Dans un exercice de synthèse, le dirigeant de la « banque centrale des banques centrales » a rappelé que le système de paiement actuel implique des opérations de compensation des effets pour régler les transactions puis transférer les liquidités avec, pour pivot, une banque centrale jouant le rôle de prêteur de dernier recours. Elle se retrouve au cœur du système de paiements dans un rôle de neutralité, faisant de ses réserves de changes l’équivalent d’une monnaie numérique à l’usage exclusif des banques commerciales.

Or, il est possible d’intégrer des actifs « tokenisés » à ce système et d’éviter l’étape de l’intermédiation. Avec une monnaie numérique de banque centrale, la transaction se fait en temps réel, directement au bilan de l’institution, explique Agustin Cartens. « Les monnaies numériques de banque centrale sont d’abord et avant tout une technologie de règlement des dettes assurant le stockage et le transfert d’argent », ont déjà résumé les experts du Fonds monétaire international (FMI).

« C’est la quintessence d’un système de paiement basé sur la monnaie numérique de banque centrale », ajoute-t-il, avec pour effet d’abaisser le coût transactionnel et le risque de crédit.

Pour les spécialistes du FMI, cette nouvelle forme de numérisation monétaire reposerait sur une réserve de valeurs stable dans la mesure où elle est remboursable à une valeur nominale fixe. « Cela serait possible si elle était entièrement adossée à la monnaie de la banque centrale. » La monnaie banque centrale restera essentielle pour garantir la stabilité et le bon fonctionnement du système de paiement. De toute façon, il est une évidence qu’en aucun cas les banques centrales n’accepteront de céder le contrôle du « dollar numérique » à des groupes privés et à leurs cryptomonnaies.

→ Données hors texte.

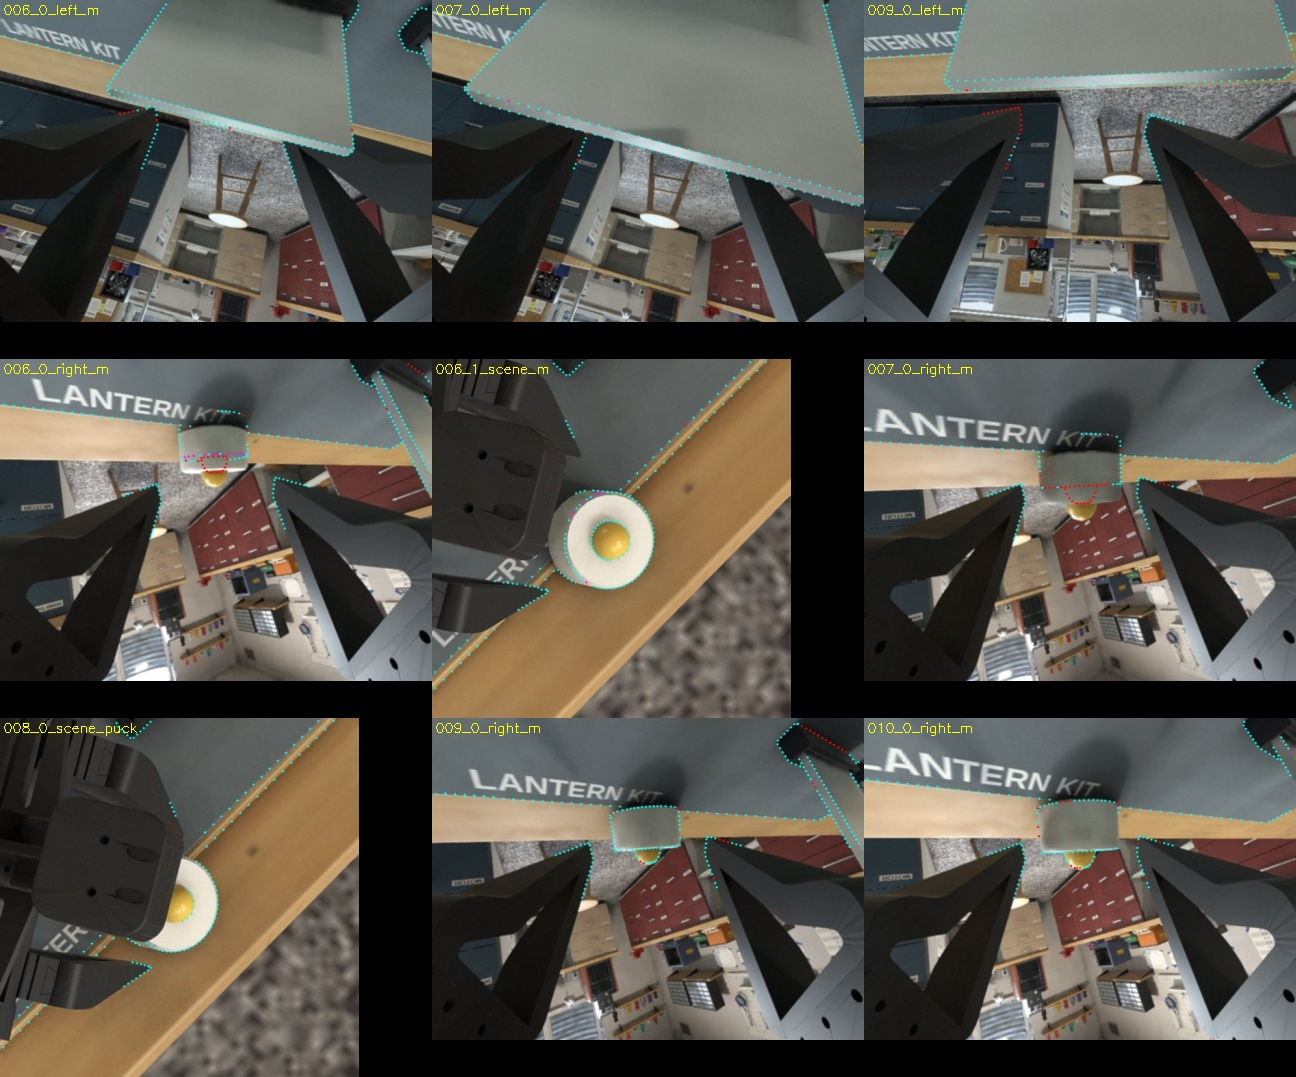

Il reste notamment à documenter la thèse voulant qu’un tel système centralisé vient accroître l’efficience des paiements transfrontaliers, ne serait-ce qu’en contournant les rigidités des fuseaux horaires. À répondre aussi à la préoccupation de substitutions des monnaies numériques et aux questions de compatibilité, d’interconnexion et d’intégration au sein d’un interface entre les systèmes nationaux de paiements. Et la BRI de rappeler que les cryptomonnaies et monnaies numériques stables sont des initiatives du privé répondant à des impératifs de profits, n’offrant pas de coordination internationale avec des objectifs sociétaux en tête.

Cryptoactifs

Cette coexistence est déjà enracinée dans l’univers des cryptoactifs. D’ailleurs, c’est la volatilité de leurs cours qui a donné naissance à un premier contrat à terme à la Bourse de Chicago conférant à la monnaie virtuelle une forme de valeur mobilière négociée sur les plateformes structurées et réglementées. Cette entrée sur le marché des produits dérivés et des fonds d’investissement est venue, depuis, conférer aux cryptomonnaies une dimension « antisystème » ou « valeur refuge » longtemps dévolue à l’or.

Sur le plan systémique, les monnaies virtuelles ont servi d’ambassadrices à la technologie de la chaîne de blocs, laissant miroiter nombre d’utilisations ou d’applications, notamment dans l’industrie financière, le marketing et le commerce.